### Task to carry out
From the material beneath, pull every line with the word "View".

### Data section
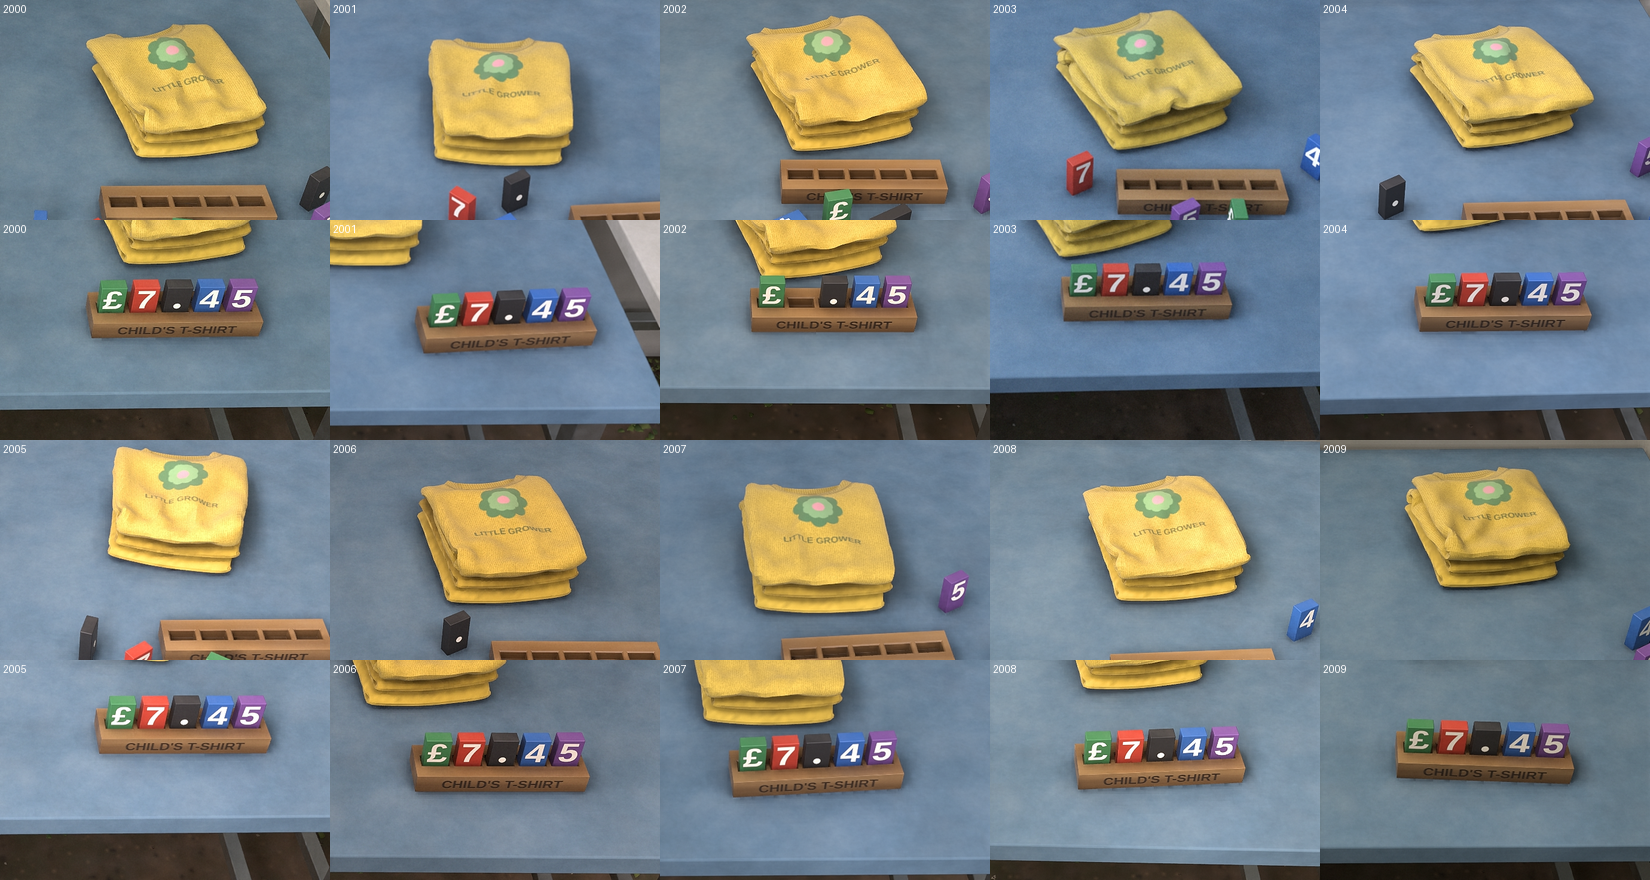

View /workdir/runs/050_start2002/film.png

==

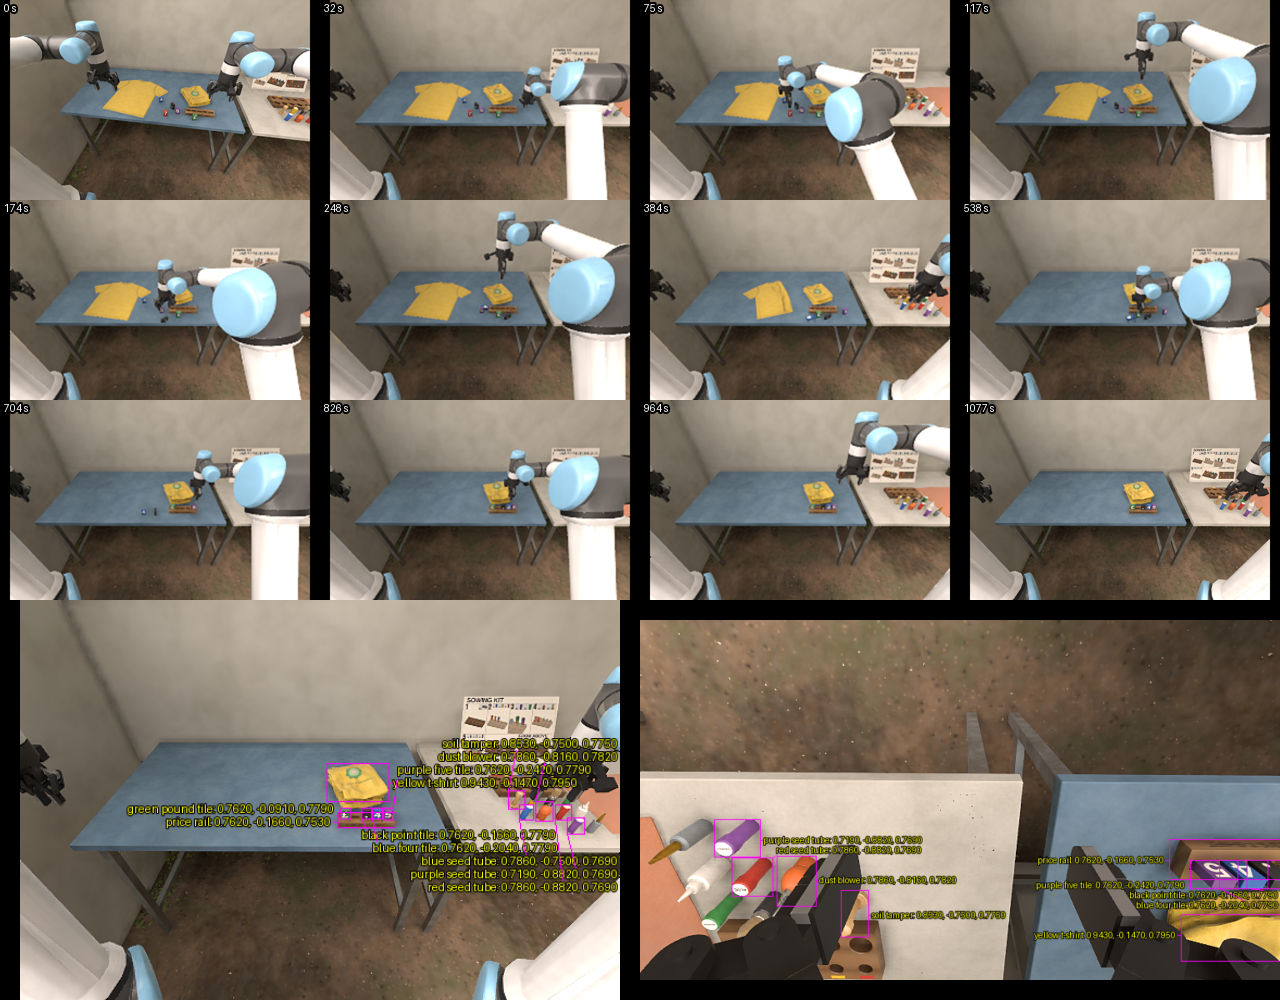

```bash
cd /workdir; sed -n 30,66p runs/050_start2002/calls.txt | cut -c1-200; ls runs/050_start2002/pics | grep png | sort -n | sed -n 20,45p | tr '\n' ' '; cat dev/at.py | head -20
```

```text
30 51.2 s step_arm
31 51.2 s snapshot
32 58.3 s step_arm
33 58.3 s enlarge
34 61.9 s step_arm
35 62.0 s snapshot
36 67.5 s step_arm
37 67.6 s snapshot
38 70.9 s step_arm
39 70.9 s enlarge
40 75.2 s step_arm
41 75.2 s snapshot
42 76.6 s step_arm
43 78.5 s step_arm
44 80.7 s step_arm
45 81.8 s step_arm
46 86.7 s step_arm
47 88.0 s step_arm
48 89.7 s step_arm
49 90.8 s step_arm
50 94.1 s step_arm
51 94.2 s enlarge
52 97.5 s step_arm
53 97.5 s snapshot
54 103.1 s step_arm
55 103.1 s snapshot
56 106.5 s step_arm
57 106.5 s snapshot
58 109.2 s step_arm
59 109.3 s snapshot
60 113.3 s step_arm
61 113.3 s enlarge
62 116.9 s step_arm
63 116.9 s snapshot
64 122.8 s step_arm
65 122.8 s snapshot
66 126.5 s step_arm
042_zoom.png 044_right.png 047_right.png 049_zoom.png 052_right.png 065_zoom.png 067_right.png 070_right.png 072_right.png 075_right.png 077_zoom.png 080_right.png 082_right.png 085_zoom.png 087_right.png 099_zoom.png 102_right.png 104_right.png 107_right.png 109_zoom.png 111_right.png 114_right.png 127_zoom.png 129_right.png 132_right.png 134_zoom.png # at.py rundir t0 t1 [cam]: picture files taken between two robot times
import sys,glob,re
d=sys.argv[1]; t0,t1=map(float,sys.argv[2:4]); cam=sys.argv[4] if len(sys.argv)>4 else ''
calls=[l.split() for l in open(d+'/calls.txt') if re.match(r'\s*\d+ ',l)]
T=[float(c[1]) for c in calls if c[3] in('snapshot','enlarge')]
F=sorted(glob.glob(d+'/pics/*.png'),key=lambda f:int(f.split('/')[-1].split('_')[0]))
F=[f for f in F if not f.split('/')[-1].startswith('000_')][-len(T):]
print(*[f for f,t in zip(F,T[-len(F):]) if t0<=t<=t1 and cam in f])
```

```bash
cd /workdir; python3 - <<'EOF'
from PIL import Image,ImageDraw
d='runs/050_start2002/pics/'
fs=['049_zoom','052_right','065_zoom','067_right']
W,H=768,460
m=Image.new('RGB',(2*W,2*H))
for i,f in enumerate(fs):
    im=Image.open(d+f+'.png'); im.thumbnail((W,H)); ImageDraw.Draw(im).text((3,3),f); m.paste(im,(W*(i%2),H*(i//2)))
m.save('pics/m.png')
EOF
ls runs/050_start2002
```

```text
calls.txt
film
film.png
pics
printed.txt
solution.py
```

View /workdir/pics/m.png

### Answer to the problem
View /workdir/runs/050_start2002/film.png
View /workdir/pics/m.png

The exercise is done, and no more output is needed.